Building emotion into your marketing
Consumers like to believe that they make buying decisions on a rational basis; weighing up the pros and cons and looking objectively at the alternatives. In reality, one element overrides rational thinking and has the biggest impact on consumer behaviour. Emotion.
Developing marketing which resonates with your customers on an emotional level is key then to influence their buying behaviour.
A model popularised by German neuroscientist Dr. Georg Häusel - the Limbic Map - provides a useful framework for identifying the values and emotions that resonate most strongly with your target audience.
One brand that has recently tried to tap into emotions through storytelling is The National Lottery.
A smart move; after all, rational decision making for purchasing a lottery ticket isn’t likely with the odds of winning somewhere between minuscule and never.
It’s also a successful departure from its “Represent” Twitter campaign. Although this also tried to connect with real people it was hijacked by social media trolls, destroying all attempts at brand building.
Their latest campaign, “Who wins if you win” features various individuals talking about the people close to them and how they would enjoy treating them with their new-found fortune.
The vox pops of ordinary people, from a variety of backgrounds, helps build emotional connections across demographics, and also reminds viewers that real people, just like them, win the lottery.
Using the Limbic Map above, this campaign targets the emotions associated with the balance segments - namely family orientated, nostalgia and dreaming. A move away from the focus of historical campaigns which tended to appeal to the hedonist.
Psychological tactics and emotional drivers can also be applied to referral marketing. We often talk about the psychological balloons and weights at play. When deciding on whether to refer a brand to their friends, customers effectively weigh up the social risk (of referring something not deemed a good deal or appealing) vs the social capital (the appreciation given for sharing a great brand).
We’ve worked with numerous brands to help them find the right emotional triggers which connect with their customers to encourage brand advocacy and sharing.
One popular tactic is crafting the referral message around the benefit the introduced friend will receive (rather than focusing on the reward for the introduction).
This means customers feel happy sharing the brand, without fear of feeling they are only referring for personal gain.
In the above example, Benefit Cosmetics offered both the referrer and their friend a free product rather than a discount.
New products or limited edition rewards are the best offers for people dominated by the stimulance segment in the Limbic map.
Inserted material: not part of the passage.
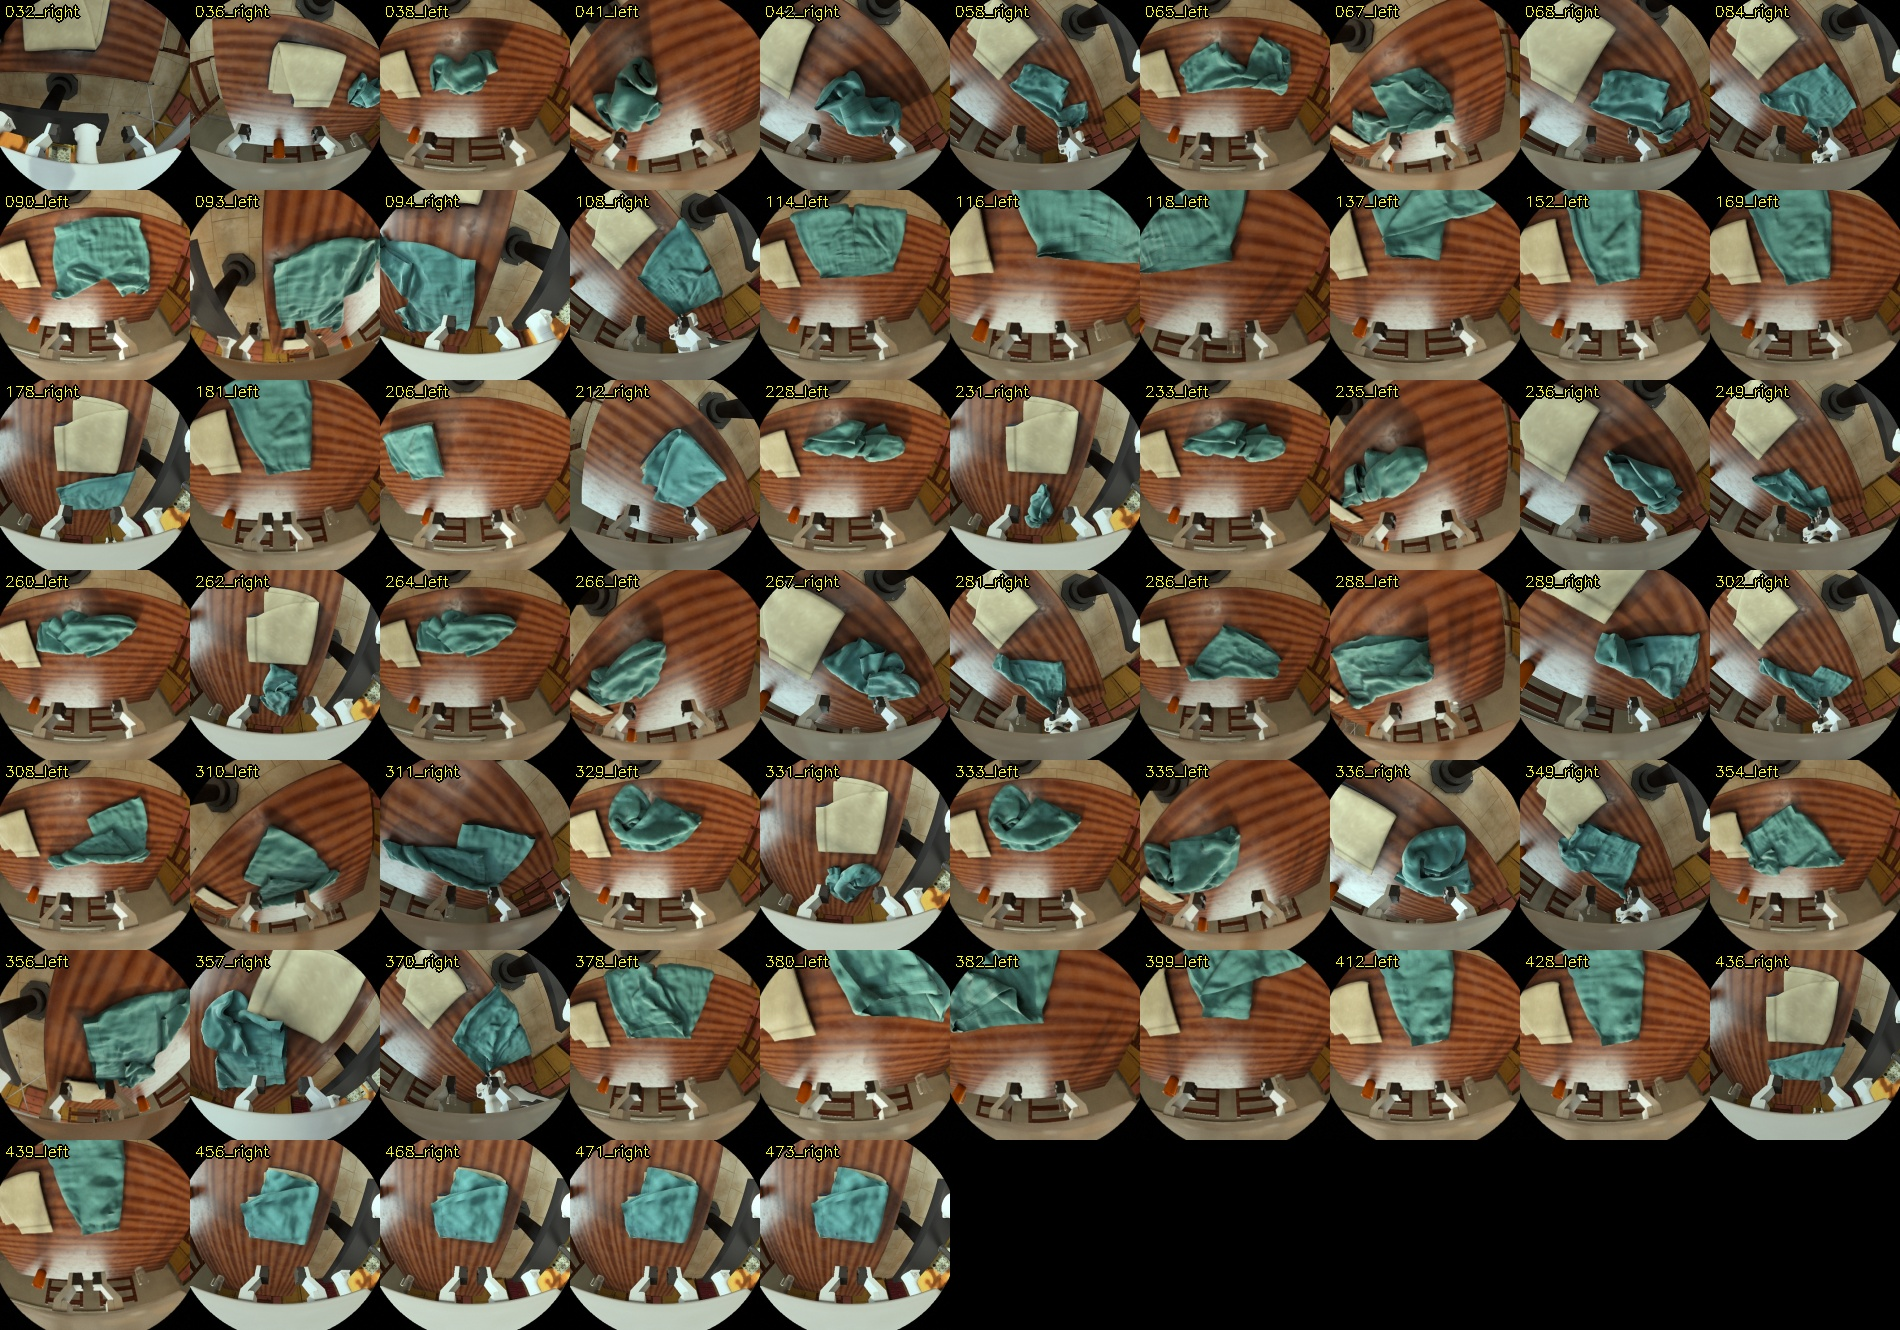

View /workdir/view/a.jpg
They are attracted by scarcity; one of Robert Cialdini’s Principles of Persuasion, which we have discussed previously.
An alternative approach is offering a donation to charity rather than a discount or free gift. A well chosen charity which connects with consumers can really trigger an emotional response, especially those driven by feelings of care and empathy.
Last year, Tonik Energy did this to great effect. With the campaign running in December it enabled their customers to feel good about supporting a worthwhile charity at Christmas. Employees were also bought into the campaign with special briefings so the message was consistent across the brand. The campaign raised over £10K for Wellchild and built great brand sentiment for Tonik Energy.
Whilst the most effective referral messaging focuses on positive emotions, there are some tactics which play into fear. Namely, the fear of missing out.
In this case the reward is time limited to encourage speedy redemption of the reward before the offer expires. This works well when targeting consumers who are more spontaneous and impulsive (the "adventurers" in the limbic model).
Building emotion into your marketing is key to drive new customer acquisition. Once your customers are onboard, it is clear that emotion also plays a big part in moving them from satisfied customers to brand advocates.